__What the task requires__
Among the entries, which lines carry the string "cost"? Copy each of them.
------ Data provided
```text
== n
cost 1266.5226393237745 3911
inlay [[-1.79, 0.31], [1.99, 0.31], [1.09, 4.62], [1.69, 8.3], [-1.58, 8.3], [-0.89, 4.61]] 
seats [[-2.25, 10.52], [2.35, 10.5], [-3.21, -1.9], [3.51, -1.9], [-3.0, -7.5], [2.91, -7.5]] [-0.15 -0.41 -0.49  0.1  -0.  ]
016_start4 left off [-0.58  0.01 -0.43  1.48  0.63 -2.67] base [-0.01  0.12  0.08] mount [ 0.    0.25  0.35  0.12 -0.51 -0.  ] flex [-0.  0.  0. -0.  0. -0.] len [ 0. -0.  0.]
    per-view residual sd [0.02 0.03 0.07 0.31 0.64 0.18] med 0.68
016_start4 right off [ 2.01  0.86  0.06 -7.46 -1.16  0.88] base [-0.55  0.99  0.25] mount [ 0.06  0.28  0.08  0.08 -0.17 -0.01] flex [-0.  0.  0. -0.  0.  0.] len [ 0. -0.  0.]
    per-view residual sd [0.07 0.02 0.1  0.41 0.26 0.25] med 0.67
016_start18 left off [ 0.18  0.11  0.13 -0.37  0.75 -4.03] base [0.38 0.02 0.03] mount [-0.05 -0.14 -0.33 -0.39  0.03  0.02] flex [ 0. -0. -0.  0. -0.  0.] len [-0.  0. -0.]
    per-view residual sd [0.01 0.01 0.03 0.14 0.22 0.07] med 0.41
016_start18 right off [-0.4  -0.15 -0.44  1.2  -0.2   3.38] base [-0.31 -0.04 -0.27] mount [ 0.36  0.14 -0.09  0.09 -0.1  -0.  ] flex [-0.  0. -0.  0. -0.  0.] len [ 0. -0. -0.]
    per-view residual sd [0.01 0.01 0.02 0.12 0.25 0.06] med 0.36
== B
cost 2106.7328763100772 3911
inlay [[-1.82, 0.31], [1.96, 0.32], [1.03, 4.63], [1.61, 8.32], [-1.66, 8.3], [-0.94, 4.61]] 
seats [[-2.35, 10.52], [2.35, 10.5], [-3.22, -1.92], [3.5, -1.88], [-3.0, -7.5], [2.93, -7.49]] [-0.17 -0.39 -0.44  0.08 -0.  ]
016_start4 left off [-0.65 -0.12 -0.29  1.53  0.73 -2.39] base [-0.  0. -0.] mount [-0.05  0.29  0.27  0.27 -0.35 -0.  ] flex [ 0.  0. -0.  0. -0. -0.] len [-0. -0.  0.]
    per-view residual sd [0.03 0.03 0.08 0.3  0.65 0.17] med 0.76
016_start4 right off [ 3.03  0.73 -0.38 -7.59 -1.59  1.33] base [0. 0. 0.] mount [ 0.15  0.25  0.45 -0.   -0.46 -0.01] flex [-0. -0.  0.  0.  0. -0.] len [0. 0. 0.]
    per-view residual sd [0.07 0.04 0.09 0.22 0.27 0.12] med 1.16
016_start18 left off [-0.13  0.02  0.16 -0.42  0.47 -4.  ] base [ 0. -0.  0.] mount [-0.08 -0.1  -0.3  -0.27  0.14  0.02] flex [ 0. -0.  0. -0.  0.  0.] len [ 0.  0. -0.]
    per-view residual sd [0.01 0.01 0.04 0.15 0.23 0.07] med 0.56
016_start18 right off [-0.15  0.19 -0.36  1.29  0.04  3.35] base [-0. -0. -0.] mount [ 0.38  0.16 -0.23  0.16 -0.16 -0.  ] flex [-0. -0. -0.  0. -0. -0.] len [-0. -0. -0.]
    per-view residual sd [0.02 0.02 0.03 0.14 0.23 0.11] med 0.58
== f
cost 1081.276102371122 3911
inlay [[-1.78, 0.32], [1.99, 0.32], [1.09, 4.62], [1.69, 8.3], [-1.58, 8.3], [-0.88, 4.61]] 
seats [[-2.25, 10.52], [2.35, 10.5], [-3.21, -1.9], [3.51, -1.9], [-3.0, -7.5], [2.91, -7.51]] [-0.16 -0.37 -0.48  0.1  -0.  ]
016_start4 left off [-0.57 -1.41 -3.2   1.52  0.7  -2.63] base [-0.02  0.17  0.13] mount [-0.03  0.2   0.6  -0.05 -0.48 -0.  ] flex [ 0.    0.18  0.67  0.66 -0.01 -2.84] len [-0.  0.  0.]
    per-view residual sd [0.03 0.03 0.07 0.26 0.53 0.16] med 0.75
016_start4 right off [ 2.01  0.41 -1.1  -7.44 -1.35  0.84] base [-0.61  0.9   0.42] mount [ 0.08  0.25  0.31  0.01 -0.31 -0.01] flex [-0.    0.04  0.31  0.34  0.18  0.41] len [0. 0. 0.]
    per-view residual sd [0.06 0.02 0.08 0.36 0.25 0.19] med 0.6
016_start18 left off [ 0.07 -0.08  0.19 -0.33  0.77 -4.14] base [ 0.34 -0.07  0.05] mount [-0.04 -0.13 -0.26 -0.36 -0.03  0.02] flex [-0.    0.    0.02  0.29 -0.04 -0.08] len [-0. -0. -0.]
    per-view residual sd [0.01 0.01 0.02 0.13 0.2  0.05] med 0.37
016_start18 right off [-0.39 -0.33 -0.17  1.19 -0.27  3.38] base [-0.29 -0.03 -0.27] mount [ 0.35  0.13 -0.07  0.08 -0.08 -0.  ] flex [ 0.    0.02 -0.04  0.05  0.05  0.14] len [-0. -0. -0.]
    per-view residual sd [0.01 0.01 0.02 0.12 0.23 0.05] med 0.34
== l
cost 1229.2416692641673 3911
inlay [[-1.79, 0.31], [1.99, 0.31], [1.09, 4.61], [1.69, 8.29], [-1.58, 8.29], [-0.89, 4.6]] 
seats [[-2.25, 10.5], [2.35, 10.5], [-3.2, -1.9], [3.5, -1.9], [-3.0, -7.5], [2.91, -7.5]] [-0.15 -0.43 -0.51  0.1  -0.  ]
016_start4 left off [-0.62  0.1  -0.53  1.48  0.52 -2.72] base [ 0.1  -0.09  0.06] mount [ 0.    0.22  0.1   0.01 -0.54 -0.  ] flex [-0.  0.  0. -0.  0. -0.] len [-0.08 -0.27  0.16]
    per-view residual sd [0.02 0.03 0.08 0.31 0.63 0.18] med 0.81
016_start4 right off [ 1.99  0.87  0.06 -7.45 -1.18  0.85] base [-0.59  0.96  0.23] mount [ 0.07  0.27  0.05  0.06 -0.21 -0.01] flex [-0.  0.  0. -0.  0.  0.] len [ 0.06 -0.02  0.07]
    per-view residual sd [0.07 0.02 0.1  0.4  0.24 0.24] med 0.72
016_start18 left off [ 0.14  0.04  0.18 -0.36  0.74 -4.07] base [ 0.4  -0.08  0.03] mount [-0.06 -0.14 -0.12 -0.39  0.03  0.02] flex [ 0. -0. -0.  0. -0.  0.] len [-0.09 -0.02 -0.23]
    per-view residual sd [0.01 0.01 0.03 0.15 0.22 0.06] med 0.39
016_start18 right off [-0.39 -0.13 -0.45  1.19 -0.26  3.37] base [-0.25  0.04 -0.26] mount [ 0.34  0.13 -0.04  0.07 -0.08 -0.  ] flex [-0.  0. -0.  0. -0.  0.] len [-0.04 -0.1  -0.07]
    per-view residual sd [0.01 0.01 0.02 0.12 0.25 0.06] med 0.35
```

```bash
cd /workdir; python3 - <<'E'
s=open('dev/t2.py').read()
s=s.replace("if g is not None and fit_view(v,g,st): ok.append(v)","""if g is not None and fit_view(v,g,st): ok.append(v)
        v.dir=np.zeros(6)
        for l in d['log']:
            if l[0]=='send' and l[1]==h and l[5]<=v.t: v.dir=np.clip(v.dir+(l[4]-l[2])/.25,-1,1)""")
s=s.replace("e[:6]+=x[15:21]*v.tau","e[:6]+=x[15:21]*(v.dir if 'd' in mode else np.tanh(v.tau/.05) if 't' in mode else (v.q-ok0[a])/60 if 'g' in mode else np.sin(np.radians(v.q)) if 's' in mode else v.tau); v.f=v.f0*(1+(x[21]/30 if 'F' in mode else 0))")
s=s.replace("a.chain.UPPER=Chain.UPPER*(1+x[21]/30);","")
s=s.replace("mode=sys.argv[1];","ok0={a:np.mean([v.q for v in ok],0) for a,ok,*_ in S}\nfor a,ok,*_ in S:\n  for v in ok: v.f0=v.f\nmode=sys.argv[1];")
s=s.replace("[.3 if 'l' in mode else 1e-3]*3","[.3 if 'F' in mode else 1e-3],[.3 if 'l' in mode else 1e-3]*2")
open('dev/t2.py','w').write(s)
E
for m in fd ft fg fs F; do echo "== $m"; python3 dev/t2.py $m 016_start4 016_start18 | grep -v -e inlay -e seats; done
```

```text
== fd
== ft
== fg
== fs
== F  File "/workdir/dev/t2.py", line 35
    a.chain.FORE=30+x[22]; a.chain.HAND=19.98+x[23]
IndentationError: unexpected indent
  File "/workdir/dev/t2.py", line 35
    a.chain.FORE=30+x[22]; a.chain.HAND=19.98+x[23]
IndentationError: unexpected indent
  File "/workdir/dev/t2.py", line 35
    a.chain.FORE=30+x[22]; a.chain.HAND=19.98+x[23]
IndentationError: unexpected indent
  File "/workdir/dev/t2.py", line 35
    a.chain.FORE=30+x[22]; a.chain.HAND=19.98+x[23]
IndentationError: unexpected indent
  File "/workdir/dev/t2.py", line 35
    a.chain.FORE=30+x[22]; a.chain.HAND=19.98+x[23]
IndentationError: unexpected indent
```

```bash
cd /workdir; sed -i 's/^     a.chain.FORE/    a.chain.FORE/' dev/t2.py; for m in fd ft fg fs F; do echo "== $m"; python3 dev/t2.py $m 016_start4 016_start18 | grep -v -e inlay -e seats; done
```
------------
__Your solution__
cost 1266.5226393237745 3911
cost 2106.7328763100772 3911
cost 1081.276102371122 3911
cost 1229.2416692641673 3911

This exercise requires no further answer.